Кресло не очень удобное для сидения в моем элегантном платье. Я меняю позу, но тут замечаю, что разрез, как ему и положено, распахивается. Конечно, ничего в этом неприличного нет, однако фривольность пока ни к чему: я играю роль неробкой, но сдержанной интеллектуальной девушки. Конечно, это слово кого-нибудь может покоробить, но разве не правда, что все мы в жизни подстраиваемся под ту или иную ситуацию: встречаясь со знакомыми людьми, радостно улыбаемся, хотя никакой особой радости не испытываем; зная о человеке, что он тебя терпеть не может, разговариваем с ним вежливо и предупредительно; на душе у тебя кошки скребут, а ты стараешься показать себя счастливой и беззаботной.
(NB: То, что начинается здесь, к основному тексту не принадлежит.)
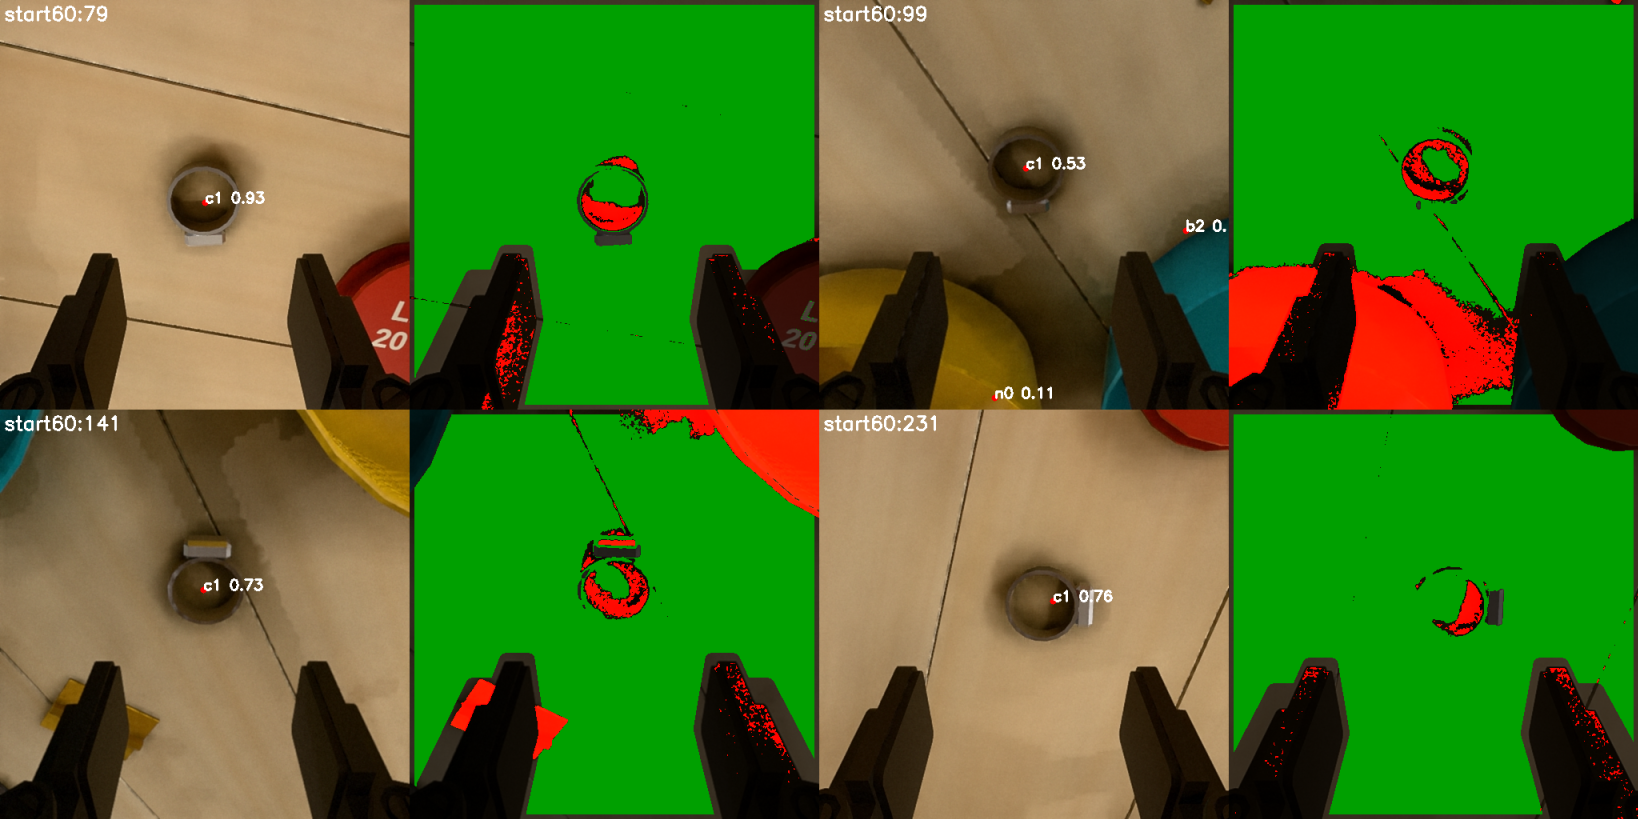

Пусть мне докажут, что это не так! И если бы Амир оказался другим человеком, я бы тоже, наверное, не сидела сейчас в позе святоши и не думала о разрезе на платье, который для того и сделан, чтобы подчеркивать стройность и красоту линии твоих ног.
— Вам нравится музыка? — спрашивает Амир наконец. Ну и вопросик после десяти — пятнадцати минут скорбного молчания! Сказать — «нравится» — он тут же спросит: а что именно, и тогда буду вынуждена говорить я. Сказать — «нет», он может понять это как нежелание продолжать разговор с ним: «нет» вообще очень неудобное слово в общении с незнакомым человеком, есть в нем что-то оскорбляющее слух. Но пока я размышляю так, магнитофон смолкает, и через короткую паузу звучит уже другая музыка — медленная, спокойная, лиричная…
— Вот эта мне нравится больше, — говорю я. — Под нее хорошо танцевать.
— Может, потанцуем? — предлагает неожиданно он. Ого, кажется, он не так уж и робок, как показалось!
— Одни? Сейчас?
— А почему бы и нет?
Действительно, почему нет? Я протягиваю руку, он принимает ее, помогая мне встать из кресла. И мы танцуем. Я чувствую его руку на своей талии — уверенная, твердая, горячая рука мужчины. Он значительно выше меня, и это приятно — не люблю, когда дышат в лицо. Чувствую, он давно не танцевал, но, слава богу, на ноги не наступает, к себе не прижимает, держится свободно и непринужденно. Что ни говори, танцы хотя и безделушка, конечно, а позволяют незнакомым людям узнать друг о друге что-то и помимо слов.
— Почему я вас раньше не встречал? — спрашивает он с улыбкой, смотря мне в глаза. Это уже звучит почти как комплимент. Жаль, что он его тут же портит. — Я имею в виду, — поясняет он, — что мы с вами работаем на родственных предприятиях и занимаемся почти одним и тем же делом.